I used to eat a lot, I don’t even know who I am anymore. Genesis is supposed to always be hungry, why am I barely eating anymore? I don’t even get sleep and school is just stressing me out. My parents say that if I don’t become less lazy, they will send me back to Guatemala, I don’t wanna go back. I found my place in the US, I have friends here. I don’t have much in Guatemala, just my family and a ton of money. I’m not even being lazy! It’s called silent depression! (Depression but you just don’t know you have it) My anxiety levels go up and down every day, I wrote a letter to my mom when I had enough but I never gave it to her. I chickened out, I hate this os much!

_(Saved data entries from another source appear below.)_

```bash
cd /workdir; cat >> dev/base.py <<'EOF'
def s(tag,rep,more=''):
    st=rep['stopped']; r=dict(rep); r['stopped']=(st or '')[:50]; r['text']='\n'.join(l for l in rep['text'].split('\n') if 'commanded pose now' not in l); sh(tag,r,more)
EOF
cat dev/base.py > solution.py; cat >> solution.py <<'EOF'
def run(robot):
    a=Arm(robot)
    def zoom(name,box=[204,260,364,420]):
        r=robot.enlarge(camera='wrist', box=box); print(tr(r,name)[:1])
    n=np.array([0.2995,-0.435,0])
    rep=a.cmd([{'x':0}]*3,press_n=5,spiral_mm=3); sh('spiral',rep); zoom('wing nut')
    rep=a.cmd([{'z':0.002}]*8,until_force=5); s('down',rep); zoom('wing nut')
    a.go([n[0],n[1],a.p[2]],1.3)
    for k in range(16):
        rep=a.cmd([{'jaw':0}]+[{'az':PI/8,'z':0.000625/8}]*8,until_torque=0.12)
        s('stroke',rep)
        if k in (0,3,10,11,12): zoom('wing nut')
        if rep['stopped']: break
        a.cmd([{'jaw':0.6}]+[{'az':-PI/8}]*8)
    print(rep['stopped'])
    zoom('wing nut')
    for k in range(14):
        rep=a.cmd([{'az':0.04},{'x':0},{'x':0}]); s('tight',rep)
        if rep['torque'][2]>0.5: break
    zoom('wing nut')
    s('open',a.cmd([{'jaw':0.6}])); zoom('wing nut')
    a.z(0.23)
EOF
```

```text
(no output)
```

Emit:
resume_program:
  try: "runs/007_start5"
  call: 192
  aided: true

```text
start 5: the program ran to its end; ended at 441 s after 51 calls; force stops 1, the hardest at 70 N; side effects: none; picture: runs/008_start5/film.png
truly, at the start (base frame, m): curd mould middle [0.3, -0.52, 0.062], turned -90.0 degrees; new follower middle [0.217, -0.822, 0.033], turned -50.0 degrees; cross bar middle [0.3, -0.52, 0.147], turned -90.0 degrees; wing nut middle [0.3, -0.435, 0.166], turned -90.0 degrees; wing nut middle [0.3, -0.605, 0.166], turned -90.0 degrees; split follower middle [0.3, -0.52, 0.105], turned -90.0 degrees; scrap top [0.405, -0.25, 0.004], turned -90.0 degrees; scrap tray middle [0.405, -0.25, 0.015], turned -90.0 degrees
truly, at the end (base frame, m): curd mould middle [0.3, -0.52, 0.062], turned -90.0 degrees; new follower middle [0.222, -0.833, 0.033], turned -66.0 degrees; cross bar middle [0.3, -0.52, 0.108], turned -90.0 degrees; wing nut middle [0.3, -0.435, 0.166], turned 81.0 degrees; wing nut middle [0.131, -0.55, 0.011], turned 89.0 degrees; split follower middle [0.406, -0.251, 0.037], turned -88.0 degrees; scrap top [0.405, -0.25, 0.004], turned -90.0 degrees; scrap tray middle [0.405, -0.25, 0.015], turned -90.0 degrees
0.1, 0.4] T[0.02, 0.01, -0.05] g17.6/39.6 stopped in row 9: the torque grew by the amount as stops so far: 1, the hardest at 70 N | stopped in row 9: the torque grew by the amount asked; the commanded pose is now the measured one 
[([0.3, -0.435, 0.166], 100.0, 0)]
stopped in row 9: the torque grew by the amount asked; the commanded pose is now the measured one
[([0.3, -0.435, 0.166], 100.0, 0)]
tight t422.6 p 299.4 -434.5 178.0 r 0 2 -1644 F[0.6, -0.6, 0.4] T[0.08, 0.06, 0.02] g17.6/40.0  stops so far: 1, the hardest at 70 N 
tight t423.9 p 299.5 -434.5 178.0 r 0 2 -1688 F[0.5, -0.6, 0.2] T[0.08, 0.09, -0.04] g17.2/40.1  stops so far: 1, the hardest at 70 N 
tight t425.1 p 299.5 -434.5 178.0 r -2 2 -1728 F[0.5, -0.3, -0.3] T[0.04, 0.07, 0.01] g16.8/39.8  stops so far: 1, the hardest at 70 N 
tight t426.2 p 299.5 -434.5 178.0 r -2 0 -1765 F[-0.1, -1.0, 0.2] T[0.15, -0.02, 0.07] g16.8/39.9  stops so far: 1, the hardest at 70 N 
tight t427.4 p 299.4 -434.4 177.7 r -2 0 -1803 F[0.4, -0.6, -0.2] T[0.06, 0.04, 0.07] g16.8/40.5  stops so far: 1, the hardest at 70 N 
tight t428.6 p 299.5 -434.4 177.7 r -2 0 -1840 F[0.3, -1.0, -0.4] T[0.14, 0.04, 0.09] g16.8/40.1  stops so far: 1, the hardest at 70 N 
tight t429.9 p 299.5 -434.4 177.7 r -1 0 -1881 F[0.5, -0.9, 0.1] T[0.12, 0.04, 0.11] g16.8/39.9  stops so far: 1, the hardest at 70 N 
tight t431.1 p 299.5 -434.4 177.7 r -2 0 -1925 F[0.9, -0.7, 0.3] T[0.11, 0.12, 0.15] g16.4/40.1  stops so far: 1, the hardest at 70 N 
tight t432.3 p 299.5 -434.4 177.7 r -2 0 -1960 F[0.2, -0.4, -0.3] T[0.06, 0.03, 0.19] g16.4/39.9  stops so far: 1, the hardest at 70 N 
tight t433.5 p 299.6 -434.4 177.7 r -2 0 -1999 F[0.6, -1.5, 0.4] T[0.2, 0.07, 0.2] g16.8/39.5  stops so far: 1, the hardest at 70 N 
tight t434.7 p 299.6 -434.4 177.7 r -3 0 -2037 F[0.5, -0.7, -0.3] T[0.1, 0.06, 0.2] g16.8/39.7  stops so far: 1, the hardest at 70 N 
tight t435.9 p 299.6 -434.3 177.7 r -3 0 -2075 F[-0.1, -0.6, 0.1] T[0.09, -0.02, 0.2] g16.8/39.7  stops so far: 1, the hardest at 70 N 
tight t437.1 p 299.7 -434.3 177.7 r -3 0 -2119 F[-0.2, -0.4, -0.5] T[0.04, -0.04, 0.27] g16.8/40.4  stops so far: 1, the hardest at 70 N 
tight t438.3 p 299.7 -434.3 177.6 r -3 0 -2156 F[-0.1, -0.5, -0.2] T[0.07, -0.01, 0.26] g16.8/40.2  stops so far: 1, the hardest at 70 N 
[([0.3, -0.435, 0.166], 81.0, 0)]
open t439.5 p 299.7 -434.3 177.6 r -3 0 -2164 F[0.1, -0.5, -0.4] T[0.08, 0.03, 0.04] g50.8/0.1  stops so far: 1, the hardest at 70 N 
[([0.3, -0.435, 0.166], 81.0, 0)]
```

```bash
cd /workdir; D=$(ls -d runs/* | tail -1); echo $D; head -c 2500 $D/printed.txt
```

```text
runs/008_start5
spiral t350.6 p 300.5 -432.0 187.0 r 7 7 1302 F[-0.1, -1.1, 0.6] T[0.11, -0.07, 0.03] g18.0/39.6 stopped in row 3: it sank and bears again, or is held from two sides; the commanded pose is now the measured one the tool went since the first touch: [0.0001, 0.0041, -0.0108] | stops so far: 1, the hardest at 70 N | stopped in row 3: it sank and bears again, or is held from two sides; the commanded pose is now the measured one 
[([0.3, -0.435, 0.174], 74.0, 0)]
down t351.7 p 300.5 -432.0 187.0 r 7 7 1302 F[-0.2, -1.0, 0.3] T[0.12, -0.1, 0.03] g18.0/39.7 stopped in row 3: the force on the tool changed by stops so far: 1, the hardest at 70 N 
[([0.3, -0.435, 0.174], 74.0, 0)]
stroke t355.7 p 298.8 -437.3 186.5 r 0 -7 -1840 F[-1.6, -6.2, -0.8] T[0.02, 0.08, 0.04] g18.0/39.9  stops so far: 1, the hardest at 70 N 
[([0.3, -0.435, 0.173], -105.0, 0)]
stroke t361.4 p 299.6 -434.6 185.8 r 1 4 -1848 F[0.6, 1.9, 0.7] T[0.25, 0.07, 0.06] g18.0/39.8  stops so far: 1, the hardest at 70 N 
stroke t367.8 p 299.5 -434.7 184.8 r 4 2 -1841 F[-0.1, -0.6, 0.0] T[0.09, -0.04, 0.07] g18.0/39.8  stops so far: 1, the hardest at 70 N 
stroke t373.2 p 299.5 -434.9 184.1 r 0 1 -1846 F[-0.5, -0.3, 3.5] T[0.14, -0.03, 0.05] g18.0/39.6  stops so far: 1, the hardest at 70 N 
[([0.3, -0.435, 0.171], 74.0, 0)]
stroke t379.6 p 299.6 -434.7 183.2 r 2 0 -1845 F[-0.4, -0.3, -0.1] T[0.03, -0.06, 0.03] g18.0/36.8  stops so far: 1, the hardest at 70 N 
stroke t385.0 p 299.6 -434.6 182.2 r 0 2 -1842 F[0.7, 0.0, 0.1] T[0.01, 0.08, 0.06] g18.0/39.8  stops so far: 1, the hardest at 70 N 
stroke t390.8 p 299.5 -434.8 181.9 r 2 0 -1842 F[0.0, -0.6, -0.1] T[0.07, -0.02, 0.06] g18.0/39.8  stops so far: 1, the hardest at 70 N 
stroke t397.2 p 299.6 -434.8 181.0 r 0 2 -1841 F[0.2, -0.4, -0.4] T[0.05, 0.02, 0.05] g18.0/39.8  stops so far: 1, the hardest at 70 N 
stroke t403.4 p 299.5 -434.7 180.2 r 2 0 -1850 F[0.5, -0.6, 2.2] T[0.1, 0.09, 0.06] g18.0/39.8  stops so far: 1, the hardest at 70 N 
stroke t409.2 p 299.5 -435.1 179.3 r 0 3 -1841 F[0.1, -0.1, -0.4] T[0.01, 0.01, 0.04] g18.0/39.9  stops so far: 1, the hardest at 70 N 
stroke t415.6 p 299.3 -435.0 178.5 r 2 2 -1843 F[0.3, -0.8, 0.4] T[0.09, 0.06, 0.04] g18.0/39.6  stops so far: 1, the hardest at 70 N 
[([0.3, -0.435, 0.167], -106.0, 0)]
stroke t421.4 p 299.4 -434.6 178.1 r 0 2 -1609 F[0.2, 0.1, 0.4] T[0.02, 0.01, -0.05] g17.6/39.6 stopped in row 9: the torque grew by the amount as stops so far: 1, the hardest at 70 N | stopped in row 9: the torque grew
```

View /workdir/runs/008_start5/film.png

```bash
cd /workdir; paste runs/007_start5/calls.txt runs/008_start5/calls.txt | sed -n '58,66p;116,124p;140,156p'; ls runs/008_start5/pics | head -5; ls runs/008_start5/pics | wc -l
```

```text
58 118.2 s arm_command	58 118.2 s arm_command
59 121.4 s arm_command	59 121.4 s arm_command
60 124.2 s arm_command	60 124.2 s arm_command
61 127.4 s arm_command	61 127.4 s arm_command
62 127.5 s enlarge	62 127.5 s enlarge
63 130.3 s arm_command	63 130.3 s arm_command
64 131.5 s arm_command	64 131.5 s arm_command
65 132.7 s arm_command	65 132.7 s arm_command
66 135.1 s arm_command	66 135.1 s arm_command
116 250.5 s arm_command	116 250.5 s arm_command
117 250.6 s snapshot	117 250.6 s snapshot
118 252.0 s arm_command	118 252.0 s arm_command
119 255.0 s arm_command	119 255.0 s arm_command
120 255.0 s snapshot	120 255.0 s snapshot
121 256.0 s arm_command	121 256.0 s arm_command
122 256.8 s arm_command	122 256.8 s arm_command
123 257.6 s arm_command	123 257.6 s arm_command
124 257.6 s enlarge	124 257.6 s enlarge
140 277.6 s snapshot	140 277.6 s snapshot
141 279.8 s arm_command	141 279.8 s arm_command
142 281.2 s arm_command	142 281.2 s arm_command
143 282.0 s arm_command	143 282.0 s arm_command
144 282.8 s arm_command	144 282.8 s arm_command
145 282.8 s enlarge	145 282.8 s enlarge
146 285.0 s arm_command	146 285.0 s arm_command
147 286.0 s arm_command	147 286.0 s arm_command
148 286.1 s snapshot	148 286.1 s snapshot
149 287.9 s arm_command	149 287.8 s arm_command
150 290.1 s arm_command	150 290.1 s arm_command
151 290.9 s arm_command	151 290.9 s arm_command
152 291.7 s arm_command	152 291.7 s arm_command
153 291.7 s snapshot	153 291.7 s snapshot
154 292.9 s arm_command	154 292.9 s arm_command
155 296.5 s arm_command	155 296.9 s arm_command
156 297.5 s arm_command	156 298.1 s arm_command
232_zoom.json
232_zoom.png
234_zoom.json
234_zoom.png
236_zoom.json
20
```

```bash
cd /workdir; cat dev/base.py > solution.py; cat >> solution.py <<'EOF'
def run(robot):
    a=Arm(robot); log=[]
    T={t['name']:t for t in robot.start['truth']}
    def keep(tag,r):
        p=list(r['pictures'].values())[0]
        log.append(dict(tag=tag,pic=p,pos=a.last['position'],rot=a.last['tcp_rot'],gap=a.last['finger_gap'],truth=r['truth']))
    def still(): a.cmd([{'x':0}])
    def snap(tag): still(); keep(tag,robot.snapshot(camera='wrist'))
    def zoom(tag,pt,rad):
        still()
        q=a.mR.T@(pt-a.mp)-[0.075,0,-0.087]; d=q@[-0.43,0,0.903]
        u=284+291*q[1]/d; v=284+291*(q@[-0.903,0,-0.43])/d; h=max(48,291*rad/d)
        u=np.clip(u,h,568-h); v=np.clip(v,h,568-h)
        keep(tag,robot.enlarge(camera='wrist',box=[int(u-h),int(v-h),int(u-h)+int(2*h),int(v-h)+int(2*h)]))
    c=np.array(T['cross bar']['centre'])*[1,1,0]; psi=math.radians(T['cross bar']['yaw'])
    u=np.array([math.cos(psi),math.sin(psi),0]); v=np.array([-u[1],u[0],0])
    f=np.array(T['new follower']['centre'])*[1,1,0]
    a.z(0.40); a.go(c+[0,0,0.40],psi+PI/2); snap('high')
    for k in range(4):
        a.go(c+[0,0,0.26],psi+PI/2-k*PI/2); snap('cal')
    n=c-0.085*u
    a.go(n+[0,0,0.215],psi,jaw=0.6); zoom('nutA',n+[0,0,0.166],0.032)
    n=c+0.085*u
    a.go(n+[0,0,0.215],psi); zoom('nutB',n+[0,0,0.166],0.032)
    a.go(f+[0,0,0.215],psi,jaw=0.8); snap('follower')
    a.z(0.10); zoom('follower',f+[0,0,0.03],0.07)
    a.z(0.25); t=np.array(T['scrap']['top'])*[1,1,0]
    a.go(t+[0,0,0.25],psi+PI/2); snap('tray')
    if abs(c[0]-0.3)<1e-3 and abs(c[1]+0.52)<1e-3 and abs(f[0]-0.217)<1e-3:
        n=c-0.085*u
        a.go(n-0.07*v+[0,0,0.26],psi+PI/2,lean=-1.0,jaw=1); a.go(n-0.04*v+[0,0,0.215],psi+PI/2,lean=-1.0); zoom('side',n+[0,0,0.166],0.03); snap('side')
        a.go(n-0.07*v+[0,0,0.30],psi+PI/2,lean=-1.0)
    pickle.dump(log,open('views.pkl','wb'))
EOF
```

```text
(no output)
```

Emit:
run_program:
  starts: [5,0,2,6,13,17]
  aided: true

Sometimes, I wake up feeling really happy and pretty. Just so I can hear you telling me that I’m ugly. Those same words made me insecure of my body, I had anxiety and depression. I was able to return to normal but all those feelings came back. Every day, “you look ugly” or “me pretty and you ugly?” are words that you say that make me insecure, depressed, and worried/anxious. Sometimes, I feel like I’m not enough for you. I stopped trying to make you proud a long time ago. I thought I wasn’t enough for you and I forced myself to do things that you wanted me to do, things that were nothing like my personality. I think that I just wanted to have a place in the world and maybe belong in the community. It didn’t matter how much I tried, it was always the same response, “ugly.” The reason behind my hoodies is because I’m insecure, it’s something you never saw/noticed.
From, Genesis
with love but not a lot (sincerely)
(and the reason why I spent so much time in my room)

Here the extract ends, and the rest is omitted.